If you’ve ever spent time where your feet get exposed to other people’s foot water, whether it’s in a high school gym class or your local swimming pool, the possibility of catching athlete’s foot has probably crossed your mind. And if you’ve ever caught it, you’ve also probably wondered if it’s possible to get it on your hands (or at least if you haven’t, you have now). Short answer? Yes. Here’s the lowdown on that and four other myths and facts you probably didn’t know about Athlete’s Foot.
Fact: You can catch Athlete’s Foot on your hands (and other places too).
Yeah, you can totally catch athlete’s foot on your hands. Except when you do, it’s not called athlete’s foot anymore – primarily because it’s not on your feet now. It is now called Tinea manuum, or “ringworm of the hands.”
You can also spread Athlete’s Foot to other places. If you transfer the fungus from your feet to your crotch, you get jock itch, or Tinea cruris. You can also spread it to your scalp (Tinea capitis), your face (Tinea faciei), or anywhere on your body (Tinea corpora).
Myth: Athlete’s Foot goes away on its own.

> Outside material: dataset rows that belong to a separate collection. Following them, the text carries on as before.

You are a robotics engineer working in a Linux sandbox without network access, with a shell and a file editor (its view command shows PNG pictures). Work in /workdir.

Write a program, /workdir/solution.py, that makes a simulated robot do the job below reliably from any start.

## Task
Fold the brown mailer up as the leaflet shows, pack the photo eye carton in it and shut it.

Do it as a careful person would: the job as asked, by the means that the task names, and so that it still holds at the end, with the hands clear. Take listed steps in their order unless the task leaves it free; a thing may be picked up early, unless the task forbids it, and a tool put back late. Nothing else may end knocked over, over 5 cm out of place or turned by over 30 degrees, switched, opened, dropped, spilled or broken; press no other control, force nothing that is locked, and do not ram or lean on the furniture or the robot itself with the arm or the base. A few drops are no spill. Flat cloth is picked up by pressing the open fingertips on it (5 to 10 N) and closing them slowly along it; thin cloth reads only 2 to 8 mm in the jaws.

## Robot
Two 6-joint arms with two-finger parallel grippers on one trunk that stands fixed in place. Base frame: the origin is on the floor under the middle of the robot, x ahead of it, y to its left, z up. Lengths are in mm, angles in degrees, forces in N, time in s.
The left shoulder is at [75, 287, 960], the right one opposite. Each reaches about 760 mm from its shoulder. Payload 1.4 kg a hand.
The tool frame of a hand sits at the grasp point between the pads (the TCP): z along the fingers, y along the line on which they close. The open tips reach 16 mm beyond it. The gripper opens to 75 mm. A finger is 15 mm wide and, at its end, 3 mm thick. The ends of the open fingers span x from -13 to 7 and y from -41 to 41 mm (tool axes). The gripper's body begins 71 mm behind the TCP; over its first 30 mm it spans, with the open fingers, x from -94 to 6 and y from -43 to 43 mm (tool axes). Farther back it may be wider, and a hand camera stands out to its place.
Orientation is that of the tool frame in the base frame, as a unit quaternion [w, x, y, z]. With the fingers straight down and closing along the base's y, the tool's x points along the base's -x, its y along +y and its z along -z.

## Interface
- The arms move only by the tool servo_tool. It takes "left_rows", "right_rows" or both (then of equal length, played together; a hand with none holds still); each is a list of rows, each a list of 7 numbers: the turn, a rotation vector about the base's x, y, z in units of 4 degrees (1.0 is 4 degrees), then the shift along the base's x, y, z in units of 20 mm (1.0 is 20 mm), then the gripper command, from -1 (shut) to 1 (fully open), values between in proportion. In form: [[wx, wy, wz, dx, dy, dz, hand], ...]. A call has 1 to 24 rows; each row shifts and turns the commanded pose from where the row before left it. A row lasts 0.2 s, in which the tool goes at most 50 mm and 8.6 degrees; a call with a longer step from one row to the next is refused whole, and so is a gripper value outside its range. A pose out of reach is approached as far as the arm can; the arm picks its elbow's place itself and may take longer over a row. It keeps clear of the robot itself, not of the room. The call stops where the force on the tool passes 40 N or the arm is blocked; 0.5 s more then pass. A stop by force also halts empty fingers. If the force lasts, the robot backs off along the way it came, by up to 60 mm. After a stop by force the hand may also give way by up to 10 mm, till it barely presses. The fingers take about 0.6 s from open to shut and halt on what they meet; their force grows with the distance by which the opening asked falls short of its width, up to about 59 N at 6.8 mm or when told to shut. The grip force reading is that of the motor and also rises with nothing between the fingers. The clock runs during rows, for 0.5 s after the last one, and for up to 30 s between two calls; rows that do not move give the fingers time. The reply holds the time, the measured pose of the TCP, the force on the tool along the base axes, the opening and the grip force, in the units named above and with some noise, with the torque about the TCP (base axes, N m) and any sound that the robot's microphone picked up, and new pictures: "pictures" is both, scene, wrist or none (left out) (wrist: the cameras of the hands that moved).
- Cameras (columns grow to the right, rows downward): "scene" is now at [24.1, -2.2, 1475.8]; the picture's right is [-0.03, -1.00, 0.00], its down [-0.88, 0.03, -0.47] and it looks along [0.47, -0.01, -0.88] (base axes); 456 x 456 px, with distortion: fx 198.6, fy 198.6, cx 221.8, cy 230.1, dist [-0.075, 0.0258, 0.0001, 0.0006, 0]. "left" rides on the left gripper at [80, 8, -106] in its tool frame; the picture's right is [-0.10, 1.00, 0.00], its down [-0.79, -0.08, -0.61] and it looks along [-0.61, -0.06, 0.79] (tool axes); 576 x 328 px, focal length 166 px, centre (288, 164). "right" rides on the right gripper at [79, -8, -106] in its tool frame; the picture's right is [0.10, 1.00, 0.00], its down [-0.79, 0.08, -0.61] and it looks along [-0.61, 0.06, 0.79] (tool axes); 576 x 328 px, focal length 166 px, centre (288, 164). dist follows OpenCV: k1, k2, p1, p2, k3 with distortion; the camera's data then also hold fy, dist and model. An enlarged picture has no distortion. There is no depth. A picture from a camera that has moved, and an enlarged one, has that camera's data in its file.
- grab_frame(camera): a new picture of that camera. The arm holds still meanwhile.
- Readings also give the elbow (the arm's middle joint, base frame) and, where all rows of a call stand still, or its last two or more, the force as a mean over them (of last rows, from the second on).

Athlete’s foot doesn’t just go away. Because it’s a fungal infection, you need to actively kill it before it gets worse and spreads (see above). In order to kill it, you should use either an over-the-counter treatment or one prescribed by your doctor. In extreme cases, topical ointment won’t cut it and you’ll need to take pills to fight of the infections
Fact: Athlete’s Foot (or any fungal infection) has nothing to do with overall hygiene.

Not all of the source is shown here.